Cameron McEwen: The digital Wittgenstein

Keywords: Wittgenstein, Tractatus, Beckett, Heidegger, analog, digital, difference

Abstract

The fundamental difference between analog and digital systems may be understood as underlying philosophical discourse since the Greeks. In this initial chapter of an extended project to explicate Wittgenstein from this vantage, texts from Beckett and Heidegger are cited in an attempt to throw new light on the introductory remarks to the Tractatus.

The digital Wittgenstein

For first principles are not sought, since they are present and to hand; and if what is present is sought for, it becomes hidden and lost. (al Ghazali)

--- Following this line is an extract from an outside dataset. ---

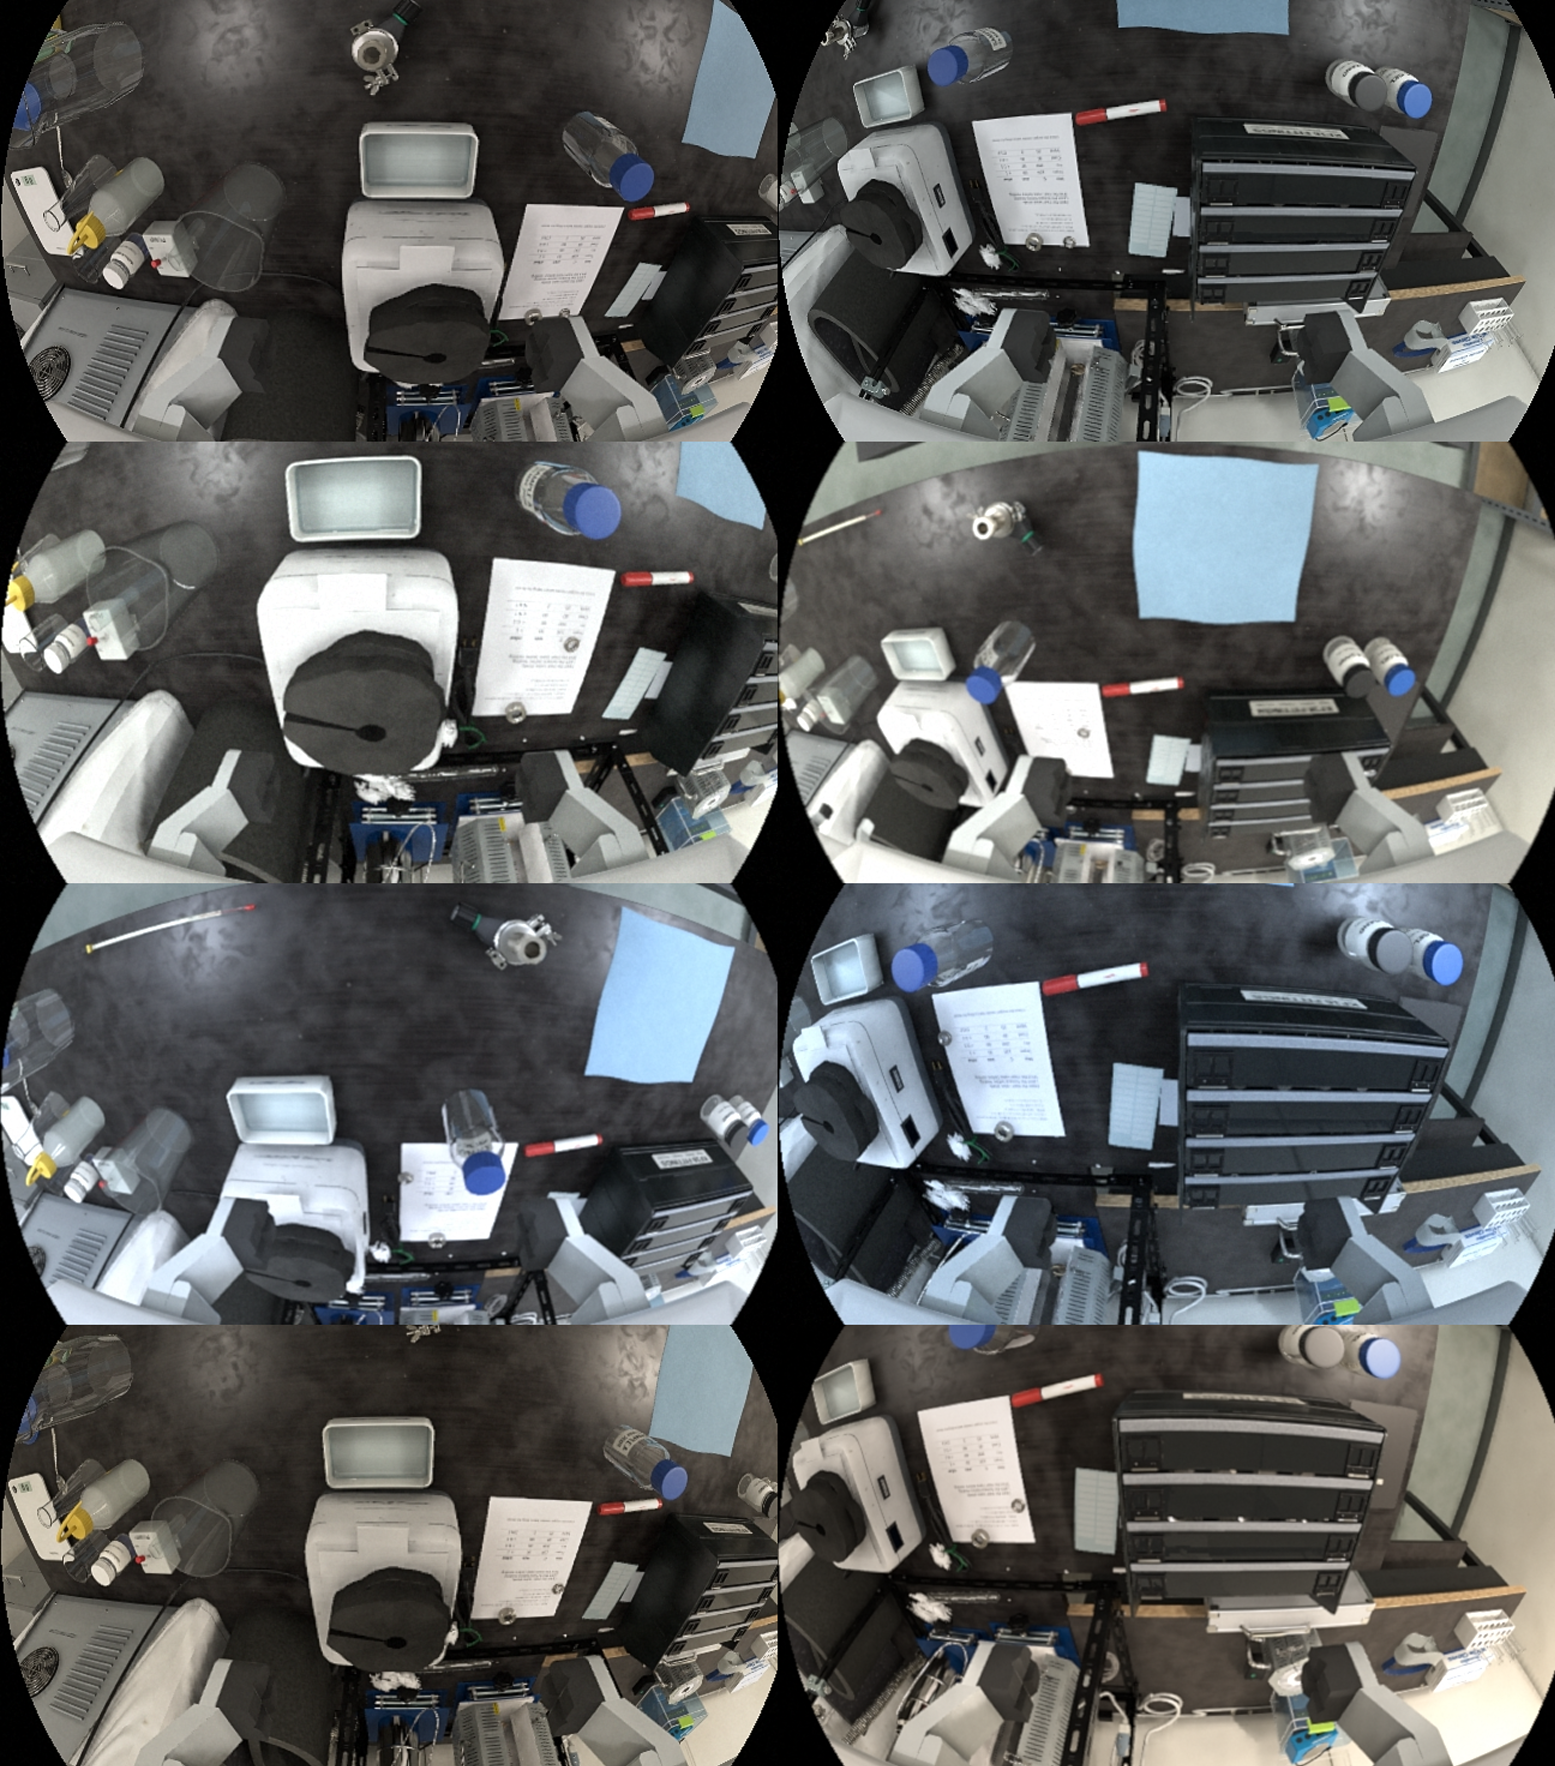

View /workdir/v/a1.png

Αρμονίη άφανής φανερής κρείσσων (Herakleitos, DK 54)1
Wittgenstein’s nephew2, Heinz von Foerster (1911-2002), was founder and director of the Biological Computer Lab at the University of Illinois. He led the annual Cybernetics Conference sponsored by the Macy Foundation in the years from 1949 to 1953 and edited the five volumes of their proceedings3. In the 1950 conference (volume 2 of the original edition), Ralph Gerard presented a paper on "Some of the Problems Concerning Digital Notions in the Central Nervous System" where he gives the following entirely unremarkable definitions: "an analogical system is one in which one of two variables is continuous on the other, while in a digital system the variable is discontinuous and quantized."4

Everyone is familiar with analog and digital technologies in watches, music recordings and televisions. But analog and digital systems play a remarkable role (sometimes alone, sometimes in combination) also in philosophy and in all thinking and experience, where they function, though seldom explicitly, as first principles (ie, as fundamental architectures or archetypes of thought).

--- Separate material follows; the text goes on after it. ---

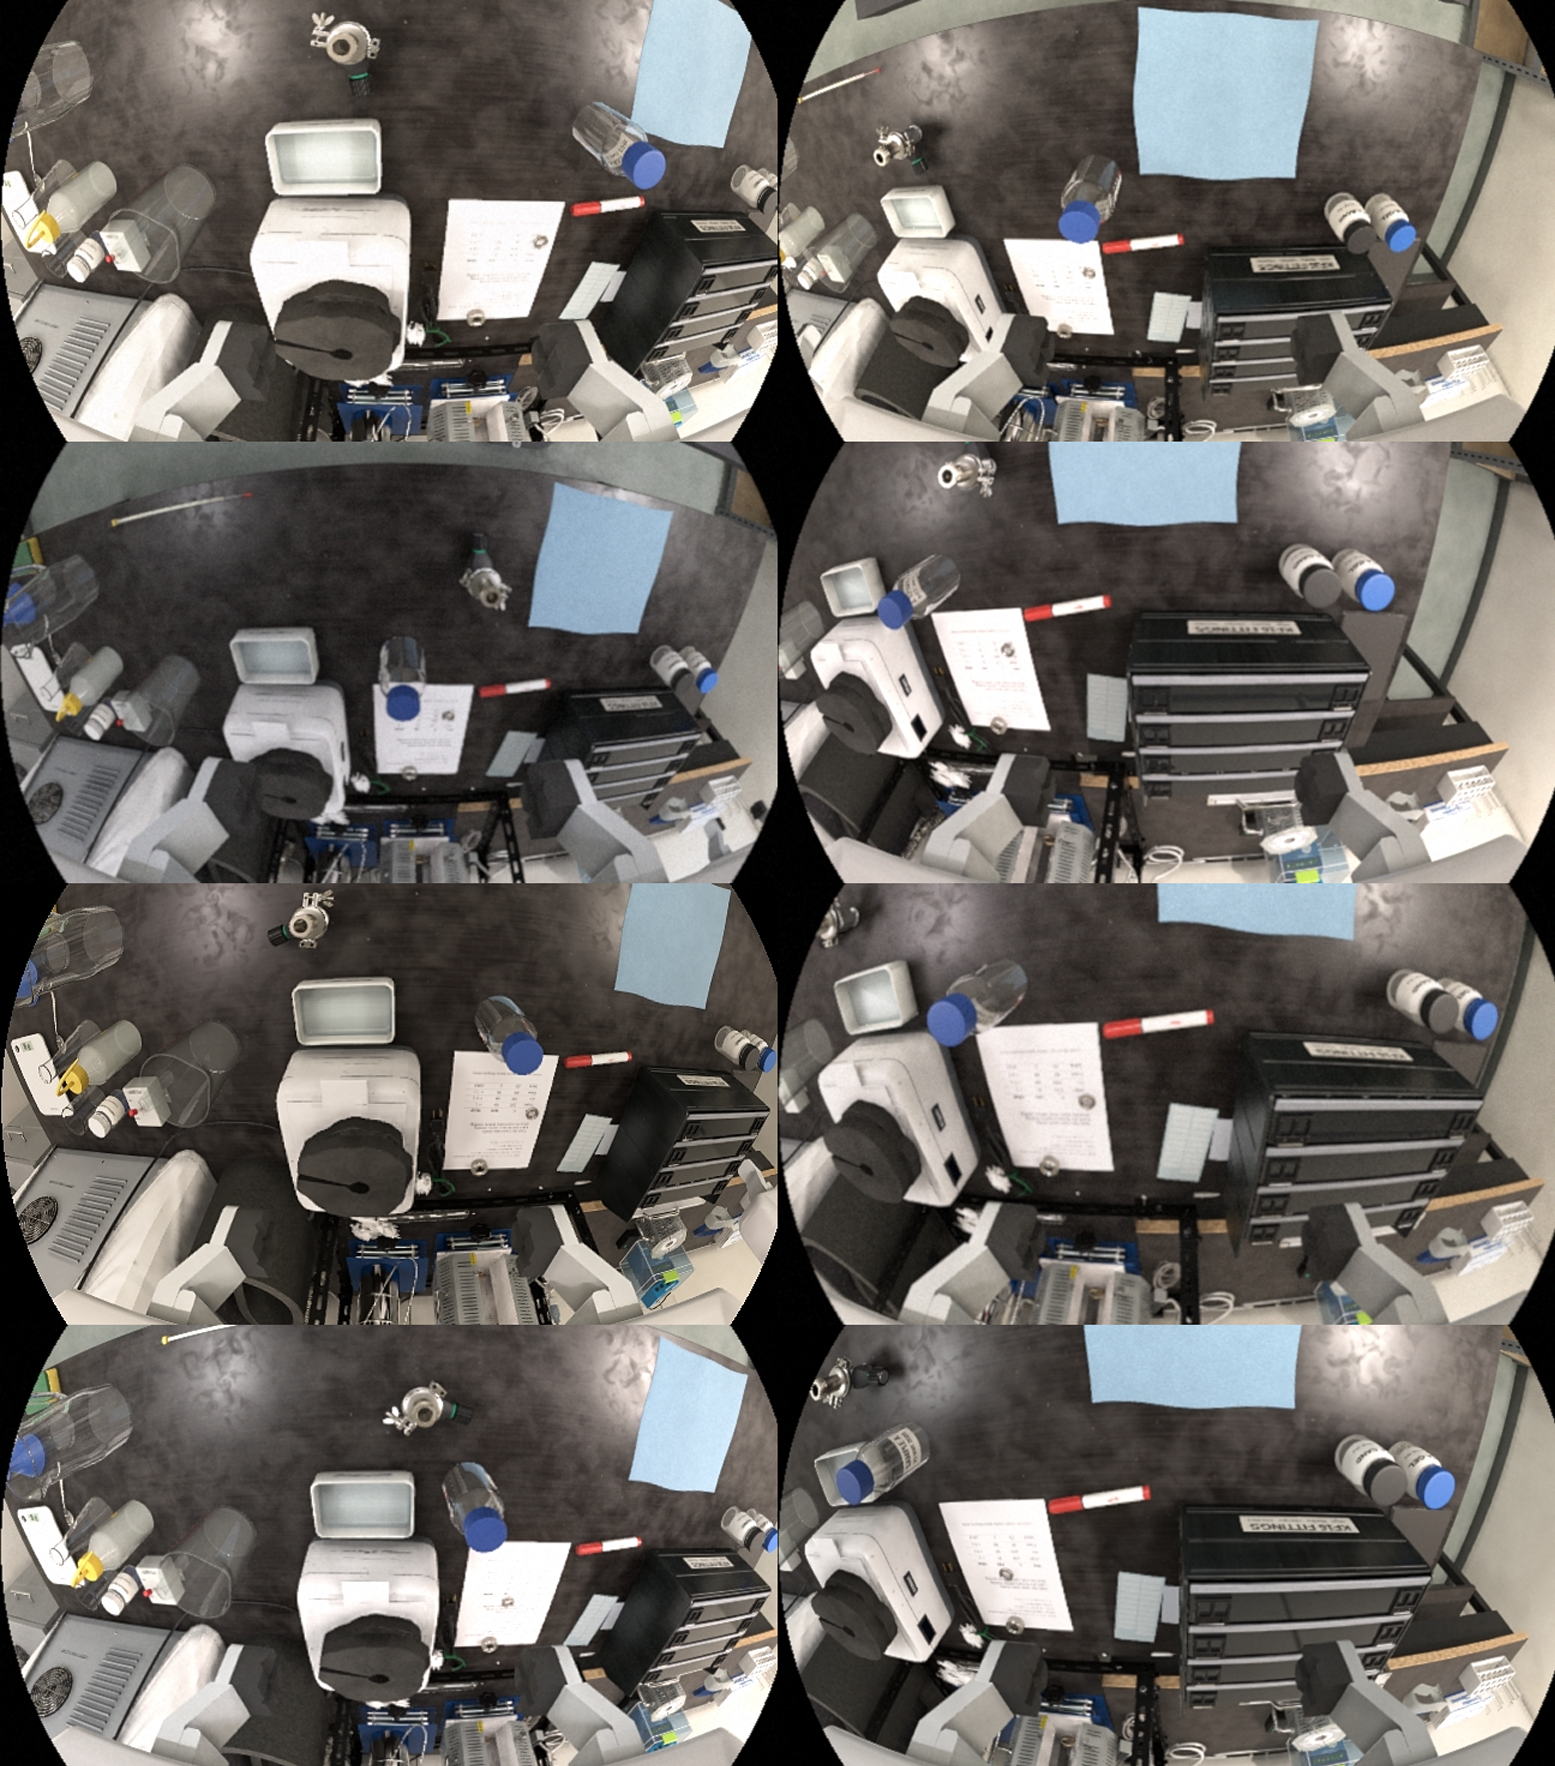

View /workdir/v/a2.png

The properties of analogical and digital systems as first principles of thought may be set out as follows:

  • "an analogical system is one in which one of two variables is continuous on the other" and in which one of the two is necessarily derivative of the other. ‘Necessarily derivative’ because if the two were equally real, ie, equally present as first principle, the system would be originally plural, therefore originally "discontinuous and quantized", therefore "a digital system" and not "an analogical system" at all. By definition, an analogical system must be singular at origin and must admit difference only secondarily (where ‘secondarily’ has both logical and temporal implication). An analogical system is therefore "continuous" both in that difference is not fundamental to it and in that its complexity is a factor of linear time.


  • "in a digital system the variable is discontinuous and quantized." As first principle, such a system must be plural (otherwise it would be analogical) and difference must be principial to it (where ‘principial’ has both logical and temporal implication). A digital system is therefore discontinuous in that difference is fundamental to it (enabling plurality and discrete or quantized definition) and in that its complexity is an essential characteristic of it independent of linear time.
The notion of original difference which is inherent to a digital system is difficult in a variety of ways. It is incompatible with those linear and progressive (ie, analogical) systems of thinking, education and information storage with which the western world has functioned (with varying degrees of coverage and with varying degrees of success) for a millennium or two. In this sense, it offends a deeply established sense of identity and order. Second, it is difficult conceptually to do with an absence which is deeper than any presence. If a digital system is discontinuous as first principle, the border between the quantized or discrete variables must be inexplicable in terms of them (alone or together). Were it explicable from them, it would be derivative and the system would be analogical, not digital (since difference, hence also plurality, would be secondary, and this, the secondary status of difference and plurality, is exactly what it means for a system to be analogical). Third, it is difficult existentially to allow for a fundamental absence which would be deeper than any possible presence giving personal meaning or consolation.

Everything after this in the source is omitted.